Si hay alguien que se sienta feliz trabajando en el campo ese es mi padre. Lo de ser agricultor ya le venía de familia. Mi abuelo también lo fue y por eso creció entre tierra roja, barro, arados y surcos. Eso debió ser lo que le proporcionó una gran fortaleza física pero también forjó su carácter, rudo como su trabajo. Por eso, aunque yo lo veía como un gigante forzudo cuando se acercaba a mí y me cogía entre sus brazos curtidos por el sol al igual que el resto de su piel, también sufría la aspereza y dureza de su corazón, un corazón que no sabía acurrucar a un niño o jugar con él. Nadie se lo enseñó.
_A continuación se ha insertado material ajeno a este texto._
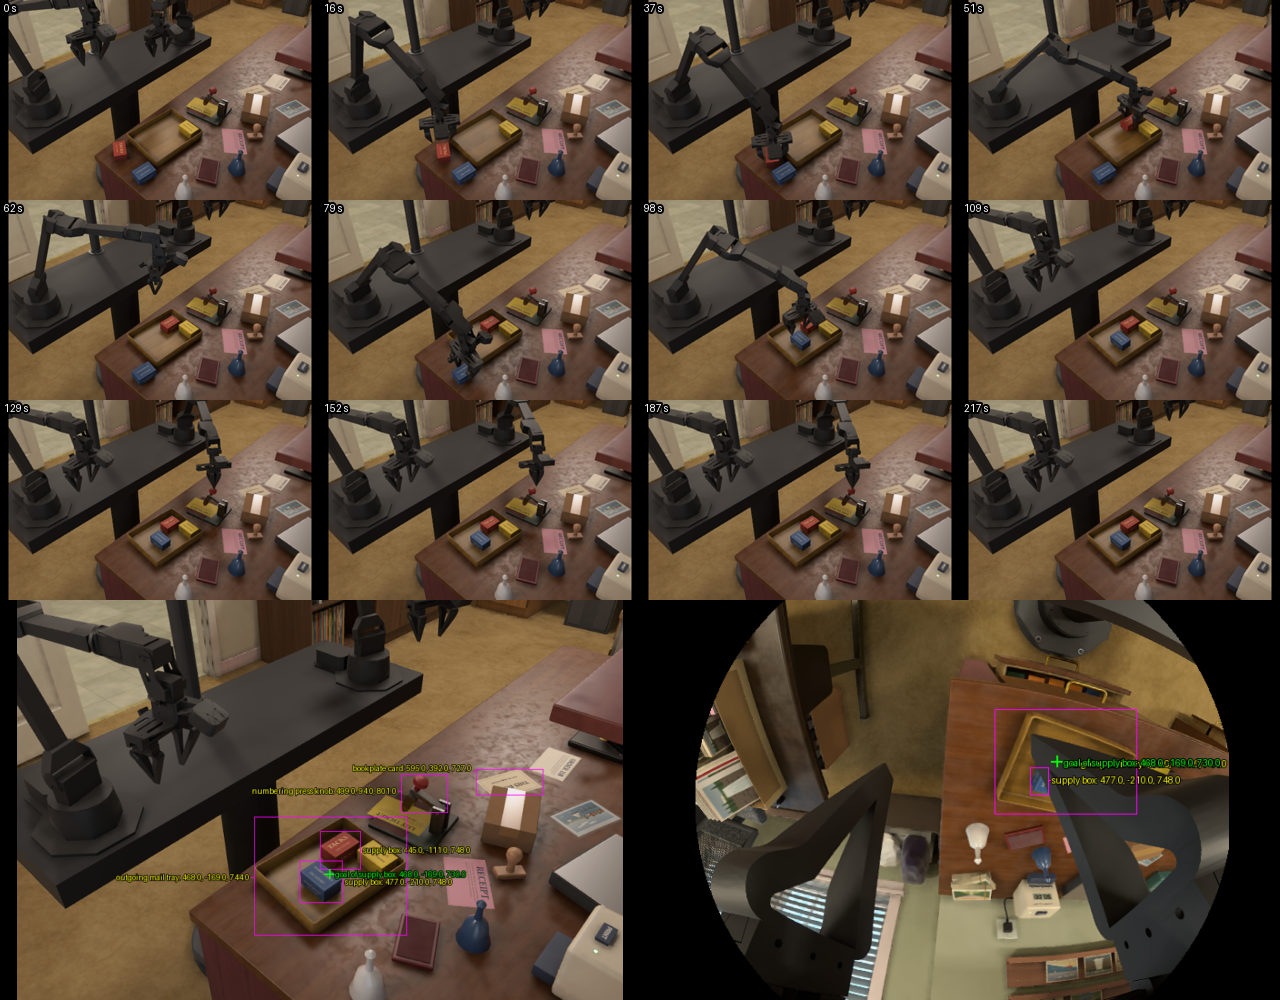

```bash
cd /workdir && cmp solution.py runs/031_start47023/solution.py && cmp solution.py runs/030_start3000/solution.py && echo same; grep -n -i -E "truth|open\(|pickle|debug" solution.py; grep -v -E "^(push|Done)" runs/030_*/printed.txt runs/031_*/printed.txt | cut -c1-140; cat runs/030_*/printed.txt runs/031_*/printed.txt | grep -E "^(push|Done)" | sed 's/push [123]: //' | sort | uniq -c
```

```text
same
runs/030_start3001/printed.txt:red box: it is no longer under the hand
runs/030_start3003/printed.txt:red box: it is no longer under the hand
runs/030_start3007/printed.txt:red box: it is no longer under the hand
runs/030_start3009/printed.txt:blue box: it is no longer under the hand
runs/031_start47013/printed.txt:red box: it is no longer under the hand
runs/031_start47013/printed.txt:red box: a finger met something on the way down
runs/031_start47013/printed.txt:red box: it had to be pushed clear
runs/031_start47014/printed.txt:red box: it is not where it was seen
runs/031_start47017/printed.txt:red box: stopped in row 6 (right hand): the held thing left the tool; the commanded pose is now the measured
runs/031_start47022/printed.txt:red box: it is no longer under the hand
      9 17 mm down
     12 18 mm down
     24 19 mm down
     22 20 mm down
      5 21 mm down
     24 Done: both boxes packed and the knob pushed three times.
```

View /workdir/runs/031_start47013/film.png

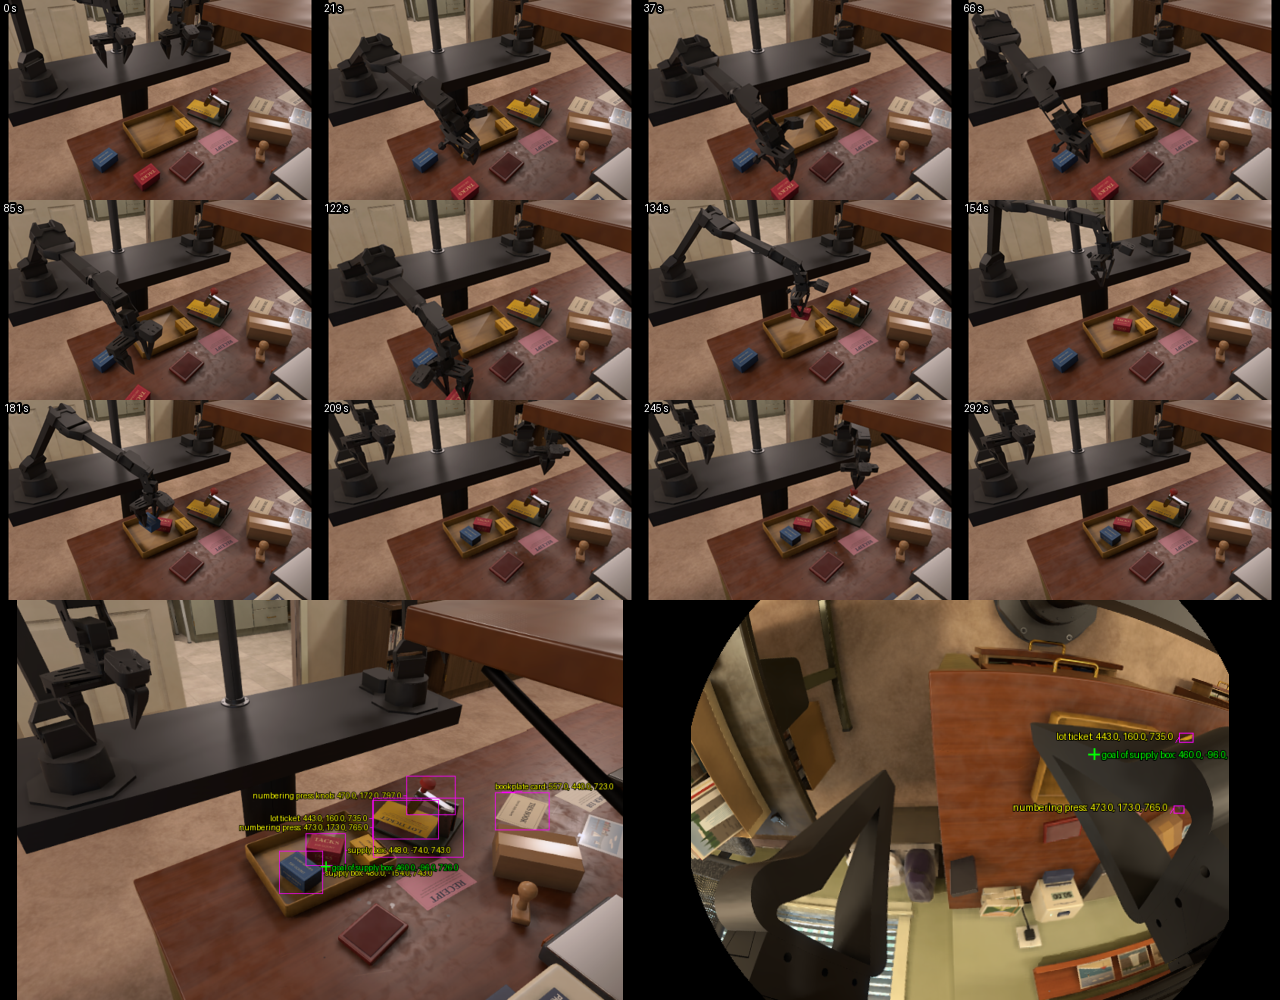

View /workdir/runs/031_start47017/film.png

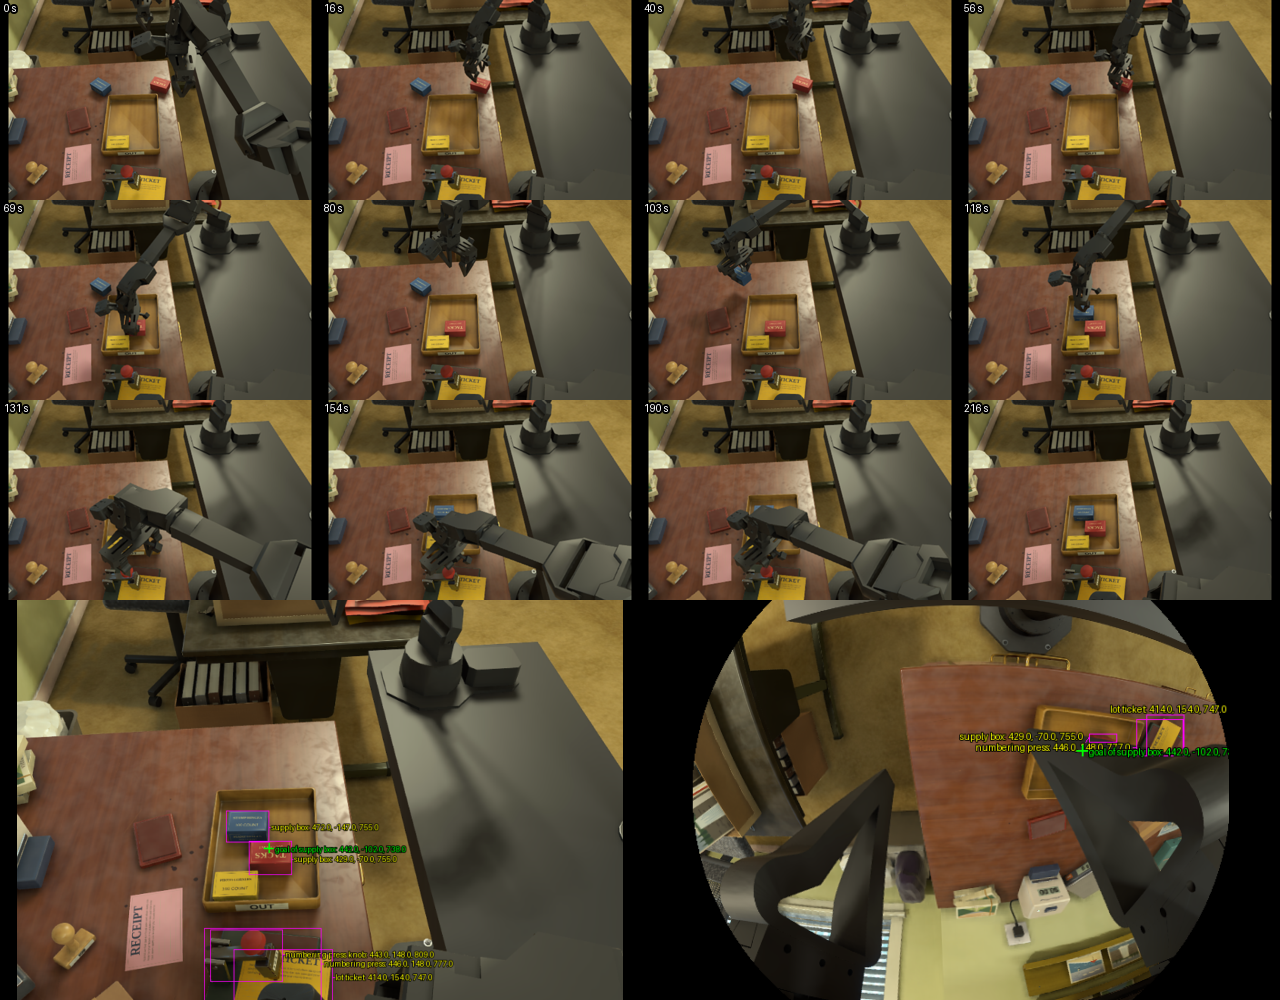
Antes de que el sol saliera ya estaba en pie, preparando los aperos y tractores para empezar la faena cuanto antes, no había tiempo que perder. En el olivar siempre había trabajo y una buena recolección dependía de la generosidad de la madre tierra y de unos buenos cuidados que pasaban por la poda, abono, riego, control de plagas… tareas todas ellas que requieren una gran maestría y destreza. Mi padre se dedicaba a ello en cuerpo y alma. Después se obtenía la ansiada recompensa, el “oro líquido” lo llaman desde la antigüedad, de tonalidades verdes o amarillas dependiendo de la maduración de la aceituna. “Aceite abundante, buen año por delante” dice la sabiduría popular. Y bien cierto era. De él dependía nuestra economía y la de muchos de los hogares del pueblo, siempre expuestos al azar: “Fortuna y aceituna, a veces mucha y a veces ninguna”.
Cuando crecí me fui a estudiar a la ciudad. Mi madre fue la que más lamentó mi partida y sufrió mi ausencia porque yo era su única compañía durante gran parte del día. Pero tuvo que acostumbrarse, no le quedó más remedio a la pobre, ni tampoco a mí de prescindir del agradable olor a galletas, bollos o tortas recién hechos por ella. ¡Era una delicia!
Terminé mis estudios y encontré trabajo. Ya no volví a vivir en el pueblo, pero cada vez que iba a ver a mis padres, comprobaba cómo seguía vivo el tesón de mi padre y la paciencia de mi madre, un círculo vicioso que se repetía comenzando de nuevo una vez recolectada la aceituna, año tras año. Me parecía increíble que el paso del tiempo no doblegara su empeño. Ahora sé, que disfrutaba con su trabajo, como yo lo hago con el mío, pero entonces no lo entendía y echaba de menos su presencia cuando jugaba al fútbol, que me llevara al colegio, que estuviera en mi fiesta de cumpleaños junto a los demás amigos y familiares, que me acompañara a jugar por las tardes…nunca se lo reproché.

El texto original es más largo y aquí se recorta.